After completing Year 11 at school, Bunting drifted from one menial job to the next. The first was with a signwriting business; the next was travelling Australia to erect and repair nets at indoor sports centres. After being retrenched, Bunting moved out of home and into a shared house with friends. Kurt was among them, as was another longtime friend named Mark Day.
‘The thing that really stood out about John Bunting is that he didn’t try and big-note himself, he was very down-to-earth and he didn’t lie to make himself look better than he was,’ Day would later tell police. ‘He was just a genuinely nice bloke and I liked that about him.’
Bunting’s final job before leaving Queensland was at a crematorium.
It was Mark Day’s idea to leave the unemployment and depression that had engulfed him in Inala. He and John had become friends, spending hours together working on cars, and Bunting was quick to agree that he would also make the journey to Western Australia. The road trip began in February 1986 with seven adults, three children, two cars and hundreds of kilometres of highway. It came to a premature end when one of the cars broke down in Adelaide, South Australia.
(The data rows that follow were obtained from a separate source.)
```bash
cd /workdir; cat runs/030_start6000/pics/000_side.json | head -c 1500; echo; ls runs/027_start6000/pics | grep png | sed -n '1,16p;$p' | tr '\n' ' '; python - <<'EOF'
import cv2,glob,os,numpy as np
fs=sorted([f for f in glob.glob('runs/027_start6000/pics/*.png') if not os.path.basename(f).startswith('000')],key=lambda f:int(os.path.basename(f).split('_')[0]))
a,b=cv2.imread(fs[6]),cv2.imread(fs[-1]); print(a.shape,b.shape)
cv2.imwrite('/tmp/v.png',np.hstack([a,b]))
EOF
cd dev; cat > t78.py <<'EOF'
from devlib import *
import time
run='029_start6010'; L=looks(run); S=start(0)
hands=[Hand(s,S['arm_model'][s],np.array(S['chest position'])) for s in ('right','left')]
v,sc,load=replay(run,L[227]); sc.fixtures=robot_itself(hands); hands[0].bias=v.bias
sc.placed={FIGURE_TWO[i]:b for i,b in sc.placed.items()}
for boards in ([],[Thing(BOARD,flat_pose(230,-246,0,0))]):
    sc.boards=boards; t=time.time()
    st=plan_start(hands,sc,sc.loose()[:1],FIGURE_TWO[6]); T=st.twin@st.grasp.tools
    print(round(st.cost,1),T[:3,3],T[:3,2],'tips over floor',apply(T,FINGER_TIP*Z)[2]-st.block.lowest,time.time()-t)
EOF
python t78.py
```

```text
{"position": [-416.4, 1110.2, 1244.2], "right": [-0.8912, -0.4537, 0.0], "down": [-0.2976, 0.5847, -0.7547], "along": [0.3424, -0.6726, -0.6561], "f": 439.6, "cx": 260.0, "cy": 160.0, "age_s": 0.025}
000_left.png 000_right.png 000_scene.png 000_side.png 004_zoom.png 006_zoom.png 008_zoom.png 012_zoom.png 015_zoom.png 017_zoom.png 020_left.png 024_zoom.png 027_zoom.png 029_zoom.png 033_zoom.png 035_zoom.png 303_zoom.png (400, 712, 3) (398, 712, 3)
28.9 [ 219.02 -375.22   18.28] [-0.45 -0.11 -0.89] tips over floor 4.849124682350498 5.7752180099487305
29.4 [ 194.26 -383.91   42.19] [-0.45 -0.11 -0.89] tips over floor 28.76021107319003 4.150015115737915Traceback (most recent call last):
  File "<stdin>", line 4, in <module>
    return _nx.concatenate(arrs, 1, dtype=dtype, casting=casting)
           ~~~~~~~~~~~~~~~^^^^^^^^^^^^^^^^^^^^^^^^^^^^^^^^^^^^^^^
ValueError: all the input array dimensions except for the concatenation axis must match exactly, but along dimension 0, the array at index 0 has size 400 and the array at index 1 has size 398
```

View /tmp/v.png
With their adventure cut short, Bunting, Mark and his girlfriend, Esmay Kennedy, were quickly plunged back into reality. At first they lived in an Adelaide caravan park, then in a flat north of the city. When Esmay lost the baby she’d been expecting, she and Mark returned to Queensland, leaving Bunting to move into yet another caravan park.
Despite never reaching Western Australia, life in Adelaide was starting to take shape for John Bunting. In 1988 he got a temporary job working at a motor museum where his task was to help paint a concrete floor in the museum’s main pavilion. Colleagues remember Bunting as an average-looking man, if a little short. He had shoulder-length, sandy-coloured hair and looked a touch younger than his twenty-one years. Their most vivid memory was of his voice. ‘He had an unusually squeaky, high-pitched voice. It was almost as though his voice was breaking during the time he was employed by the museum,’ one staff member would later recall.